Source: Wang J, Xie L, Zhang N, Hu L, Wang J, Zhang S, Liu J, Wang X, Yan X. Clinical Application of the High Superficial Musculoaponeurotic System for Facial Rejuvenation in Chinese Patients. Plast Reconstr Surg Glob Open. 2025 May 12;13(5):e6775. doi: 10.1097/GOX.0000000000006775. PMID: 40356621; PMCID: PMC12068760.

  • Patient Satisfaction: Of 150 patients (28 with combined brow lift), 81 reported exceptional improvement, 29 much improved, 24 improved, and 16 unaltered. No worsened outcomes.

  • Complications: One temporary mandibular branch injury, two hematomas; no permanent nerve damage or flap necrosis.

  • Follow-Up: Median follow-up of 15.1 months demonstrated stable aesthetic results.



Practical Considerations for Surgeons


  • Anatomical Knowledge: High-SMAS dissection requires mastery of ligamentous boundaries, mimetic and masticatory muscles, and safe planes for nerve preservation.

  • Customized Approach: Tailor lifting vectors and fixation points to each patient’s skeletal and soft tissue anatomy.

  • Biplane Lifting: Combining high-SMAS with temporoparietal fascia elevation achieves comprehensive rejuvenation of midface, lower face, and brow-tail regions.

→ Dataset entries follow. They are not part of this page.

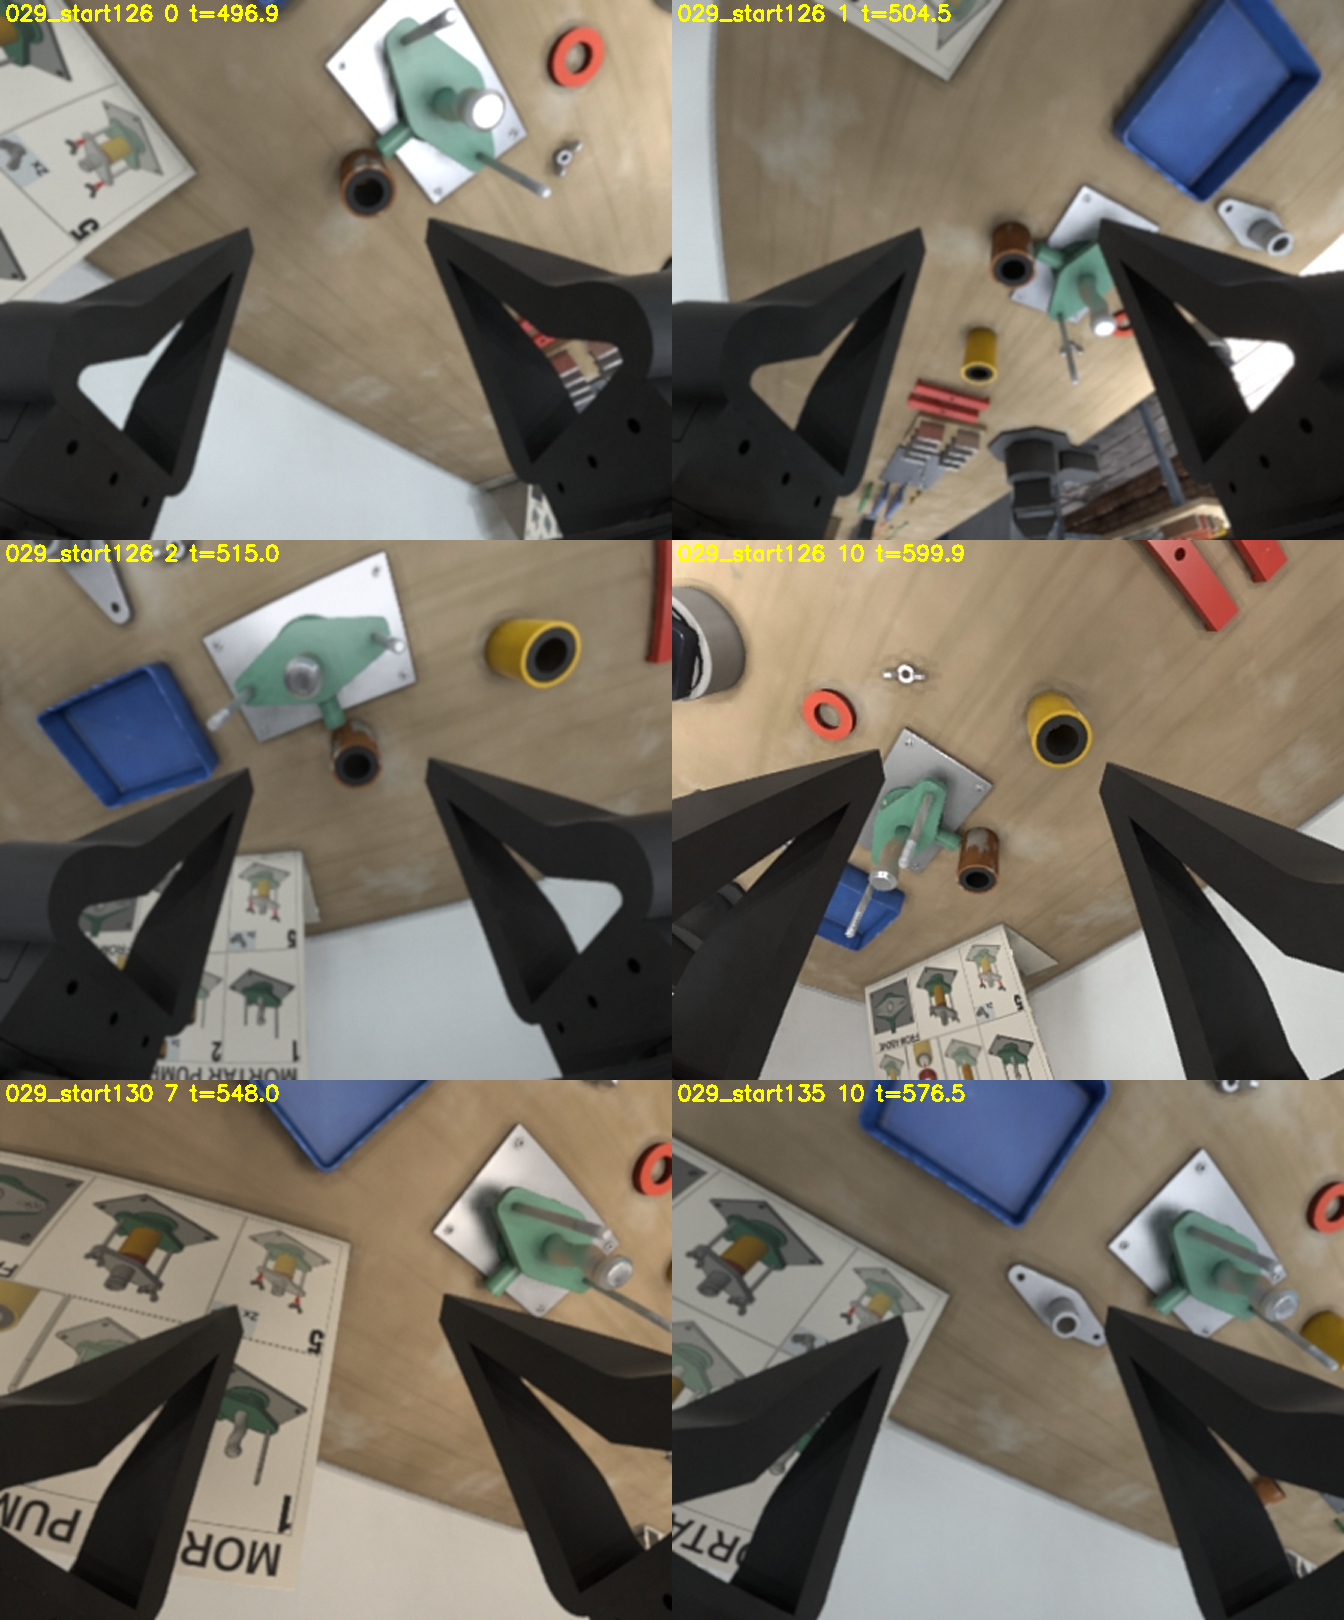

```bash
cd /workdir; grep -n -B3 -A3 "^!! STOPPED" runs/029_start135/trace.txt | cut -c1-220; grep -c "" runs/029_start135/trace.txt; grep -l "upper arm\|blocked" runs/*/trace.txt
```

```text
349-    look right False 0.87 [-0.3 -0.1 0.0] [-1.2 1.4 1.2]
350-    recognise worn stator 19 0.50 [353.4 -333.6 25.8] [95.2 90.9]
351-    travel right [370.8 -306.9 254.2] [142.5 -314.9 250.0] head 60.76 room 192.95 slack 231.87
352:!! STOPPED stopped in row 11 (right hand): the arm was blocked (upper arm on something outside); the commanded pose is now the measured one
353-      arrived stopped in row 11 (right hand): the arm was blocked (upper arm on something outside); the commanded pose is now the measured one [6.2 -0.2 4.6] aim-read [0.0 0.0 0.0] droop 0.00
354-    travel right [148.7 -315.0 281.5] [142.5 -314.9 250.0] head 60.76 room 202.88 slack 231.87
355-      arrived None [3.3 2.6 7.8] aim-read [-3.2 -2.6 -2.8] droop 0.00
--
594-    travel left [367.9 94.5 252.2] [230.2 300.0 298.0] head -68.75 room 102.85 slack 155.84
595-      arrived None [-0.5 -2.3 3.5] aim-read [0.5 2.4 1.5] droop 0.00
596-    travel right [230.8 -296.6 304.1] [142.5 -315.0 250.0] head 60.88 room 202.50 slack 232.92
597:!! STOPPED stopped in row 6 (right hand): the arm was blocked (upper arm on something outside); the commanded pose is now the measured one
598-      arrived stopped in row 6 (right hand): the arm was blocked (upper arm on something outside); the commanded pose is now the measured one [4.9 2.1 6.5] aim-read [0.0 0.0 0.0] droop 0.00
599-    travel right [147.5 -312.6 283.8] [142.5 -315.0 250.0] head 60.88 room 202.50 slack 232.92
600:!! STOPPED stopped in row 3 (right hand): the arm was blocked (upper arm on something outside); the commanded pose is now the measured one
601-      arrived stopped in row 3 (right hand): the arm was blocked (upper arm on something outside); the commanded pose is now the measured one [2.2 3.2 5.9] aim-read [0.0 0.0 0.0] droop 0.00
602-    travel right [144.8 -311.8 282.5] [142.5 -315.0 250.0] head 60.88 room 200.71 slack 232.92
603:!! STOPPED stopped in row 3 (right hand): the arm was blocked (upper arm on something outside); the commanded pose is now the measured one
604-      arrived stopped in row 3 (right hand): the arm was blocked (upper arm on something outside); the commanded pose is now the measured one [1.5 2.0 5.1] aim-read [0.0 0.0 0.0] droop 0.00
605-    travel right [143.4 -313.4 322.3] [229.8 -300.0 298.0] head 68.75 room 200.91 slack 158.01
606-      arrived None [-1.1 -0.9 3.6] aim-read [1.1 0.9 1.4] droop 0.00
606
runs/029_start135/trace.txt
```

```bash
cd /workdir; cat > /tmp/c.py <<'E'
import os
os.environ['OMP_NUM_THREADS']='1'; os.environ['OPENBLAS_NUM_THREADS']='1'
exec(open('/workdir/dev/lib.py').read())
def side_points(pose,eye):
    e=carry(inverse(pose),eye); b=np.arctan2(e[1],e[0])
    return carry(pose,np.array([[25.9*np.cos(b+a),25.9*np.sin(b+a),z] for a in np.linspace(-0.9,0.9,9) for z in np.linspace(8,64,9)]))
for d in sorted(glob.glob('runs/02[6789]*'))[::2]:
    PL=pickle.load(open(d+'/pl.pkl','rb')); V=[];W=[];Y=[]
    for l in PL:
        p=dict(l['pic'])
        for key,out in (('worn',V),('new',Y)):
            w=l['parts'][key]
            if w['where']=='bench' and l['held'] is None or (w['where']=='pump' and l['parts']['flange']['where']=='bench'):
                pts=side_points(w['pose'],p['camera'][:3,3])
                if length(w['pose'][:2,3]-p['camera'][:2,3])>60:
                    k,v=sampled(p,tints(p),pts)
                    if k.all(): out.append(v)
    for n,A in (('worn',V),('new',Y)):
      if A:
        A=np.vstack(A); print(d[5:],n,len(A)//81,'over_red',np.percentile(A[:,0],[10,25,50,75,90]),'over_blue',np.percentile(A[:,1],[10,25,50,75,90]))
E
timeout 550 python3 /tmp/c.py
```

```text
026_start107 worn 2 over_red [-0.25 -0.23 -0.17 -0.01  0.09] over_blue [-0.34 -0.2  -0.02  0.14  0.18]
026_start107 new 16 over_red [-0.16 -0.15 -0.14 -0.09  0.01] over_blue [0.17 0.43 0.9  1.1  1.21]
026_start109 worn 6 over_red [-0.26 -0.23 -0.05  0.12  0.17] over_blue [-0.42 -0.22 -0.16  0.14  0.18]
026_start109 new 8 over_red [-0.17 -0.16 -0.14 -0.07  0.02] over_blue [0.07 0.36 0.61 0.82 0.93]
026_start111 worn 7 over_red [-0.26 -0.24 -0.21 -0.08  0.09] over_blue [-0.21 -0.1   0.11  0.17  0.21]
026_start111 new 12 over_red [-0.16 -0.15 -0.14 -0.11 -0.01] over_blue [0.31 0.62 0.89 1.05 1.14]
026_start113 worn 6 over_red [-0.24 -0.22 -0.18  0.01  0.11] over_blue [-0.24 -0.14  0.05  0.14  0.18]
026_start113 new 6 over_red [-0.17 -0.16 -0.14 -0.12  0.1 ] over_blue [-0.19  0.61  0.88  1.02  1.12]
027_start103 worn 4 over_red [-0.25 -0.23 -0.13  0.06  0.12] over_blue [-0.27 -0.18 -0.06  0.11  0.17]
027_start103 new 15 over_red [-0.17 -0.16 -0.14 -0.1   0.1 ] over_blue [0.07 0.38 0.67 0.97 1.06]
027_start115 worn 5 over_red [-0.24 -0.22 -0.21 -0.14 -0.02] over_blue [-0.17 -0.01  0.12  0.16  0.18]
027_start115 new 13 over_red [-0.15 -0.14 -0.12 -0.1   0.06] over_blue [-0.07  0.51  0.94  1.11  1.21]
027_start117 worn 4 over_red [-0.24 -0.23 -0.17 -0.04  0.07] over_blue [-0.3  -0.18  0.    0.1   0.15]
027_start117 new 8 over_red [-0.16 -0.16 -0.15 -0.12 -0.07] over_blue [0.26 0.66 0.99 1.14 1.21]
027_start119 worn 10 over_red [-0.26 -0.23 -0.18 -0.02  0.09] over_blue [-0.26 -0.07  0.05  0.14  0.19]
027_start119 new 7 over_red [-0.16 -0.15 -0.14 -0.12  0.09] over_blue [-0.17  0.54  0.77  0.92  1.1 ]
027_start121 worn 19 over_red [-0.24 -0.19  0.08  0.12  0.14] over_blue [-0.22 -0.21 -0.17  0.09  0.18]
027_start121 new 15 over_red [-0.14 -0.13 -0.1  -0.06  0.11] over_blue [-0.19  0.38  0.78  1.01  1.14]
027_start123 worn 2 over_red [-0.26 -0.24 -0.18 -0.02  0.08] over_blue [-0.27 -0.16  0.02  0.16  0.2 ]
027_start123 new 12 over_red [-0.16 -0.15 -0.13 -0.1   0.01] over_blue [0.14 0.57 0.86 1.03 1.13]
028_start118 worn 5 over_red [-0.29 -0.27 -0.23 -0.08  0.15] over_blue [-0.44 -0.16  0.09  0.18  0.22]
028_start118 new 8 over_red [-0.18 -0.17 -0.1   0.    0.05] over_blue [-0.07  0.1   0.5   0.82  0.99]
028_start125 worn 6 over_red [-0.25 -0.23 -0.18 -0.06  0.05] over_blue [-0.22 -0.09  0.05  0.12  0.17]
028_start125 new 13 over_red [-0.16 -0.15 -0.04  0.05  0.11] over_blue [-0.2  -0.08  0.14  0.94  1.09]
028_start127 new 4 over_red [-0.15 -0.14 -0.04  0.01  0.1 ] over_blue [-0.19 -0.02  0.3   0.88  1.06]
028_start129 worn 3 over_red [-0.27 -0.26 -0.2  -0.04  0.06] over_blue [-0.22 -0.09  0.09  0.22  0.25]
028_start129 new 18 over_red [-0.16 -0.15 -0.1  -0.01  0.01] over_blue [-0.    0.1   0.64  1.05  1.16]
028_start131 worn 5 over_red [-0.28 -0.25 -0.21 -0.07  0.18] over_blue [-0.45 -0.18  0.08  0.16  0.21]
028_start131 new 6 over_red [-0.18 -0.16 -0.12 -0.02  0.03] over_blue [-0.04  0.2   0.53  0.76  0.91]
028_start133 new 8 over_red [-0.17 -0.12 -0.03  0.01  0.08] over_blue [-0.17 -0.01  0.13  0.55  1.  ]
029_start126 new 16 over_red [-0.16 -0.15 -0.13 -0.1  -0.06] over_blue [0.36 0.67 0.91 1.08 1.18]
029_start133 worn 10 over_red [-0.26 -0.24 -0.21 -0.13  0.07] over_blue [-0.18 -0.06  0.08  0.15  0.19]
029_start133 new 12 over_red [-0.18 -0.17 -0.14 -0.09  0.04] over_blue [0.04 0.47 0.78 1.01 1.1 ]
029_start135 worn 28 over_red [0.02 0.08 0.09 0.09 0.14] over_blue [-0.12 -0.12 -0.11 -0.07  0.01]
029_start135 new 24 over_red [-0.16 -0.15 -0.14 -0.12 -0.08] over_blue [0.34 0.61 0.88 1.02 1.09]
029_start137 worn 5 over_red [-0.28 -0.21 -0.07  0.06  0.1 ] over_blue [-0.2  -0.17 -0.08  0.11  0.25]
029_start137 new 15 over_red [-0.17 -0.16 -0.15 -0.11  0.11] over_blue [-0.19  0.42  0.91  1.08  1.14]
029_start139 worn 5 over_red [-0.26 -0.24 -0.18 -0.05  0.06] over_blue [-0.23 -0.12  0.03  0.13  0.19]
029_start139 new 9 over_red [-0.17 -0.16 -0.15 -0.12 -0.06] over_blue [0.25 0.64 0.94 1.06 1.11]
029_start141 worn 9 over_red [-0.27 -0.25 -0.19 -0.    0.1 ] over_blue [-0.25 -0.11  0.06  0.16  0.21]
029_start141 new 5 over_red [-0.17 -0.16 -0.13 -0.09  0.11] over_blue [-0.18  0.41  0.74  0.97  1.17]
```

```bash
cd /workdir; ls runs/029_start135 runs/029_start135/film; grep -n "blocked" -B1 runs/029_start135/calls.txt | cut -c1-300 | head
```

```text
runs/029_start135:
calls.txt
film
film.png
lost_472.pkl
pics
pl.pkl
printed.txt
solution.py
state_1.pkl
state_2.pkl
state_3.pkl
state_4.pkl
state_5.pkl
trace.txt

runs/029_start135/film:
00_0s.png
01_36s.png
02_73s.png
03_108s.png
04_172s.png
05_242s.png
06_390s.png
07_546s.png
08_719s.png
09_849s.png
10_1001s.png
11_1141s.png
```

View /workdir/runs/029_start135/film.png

  • Postoperative Care: Expect temporary swelling at zygomatic prominences and temples, which typically resolves within 3–4 weeks.



Conclusion


High-SMAS face and neck lifts, combined with subperiosteal brow-tail elevation, offer a versatile and effective approach for facial rejuvenation in Chinese patients. By targeting six distinct clinical applications—from midface and jawline to brow and neck—surgeons can achieve natural, harmonious results while respecting the unique anatomy of Asian faces. Mastery of this technique allows precise correction of aging changes with minimal complications and long-lasting outcomes.



Reference:

  1. Wang J, Xie L, Zhang N, Hu L, Wang J, Zhang S, Liu J, Wang X, Yan X. Clinical Application of the High Superficial Musculoaponeurotic System for Facial Rejuvenation in Chinese Patients. Plast Reconstr Surg Glob Open. 2025 May 12;13(5):e6775. doi: 10.1097/GOX.0000000000006775. PMID: 40356621; PMCID: PMC12068760.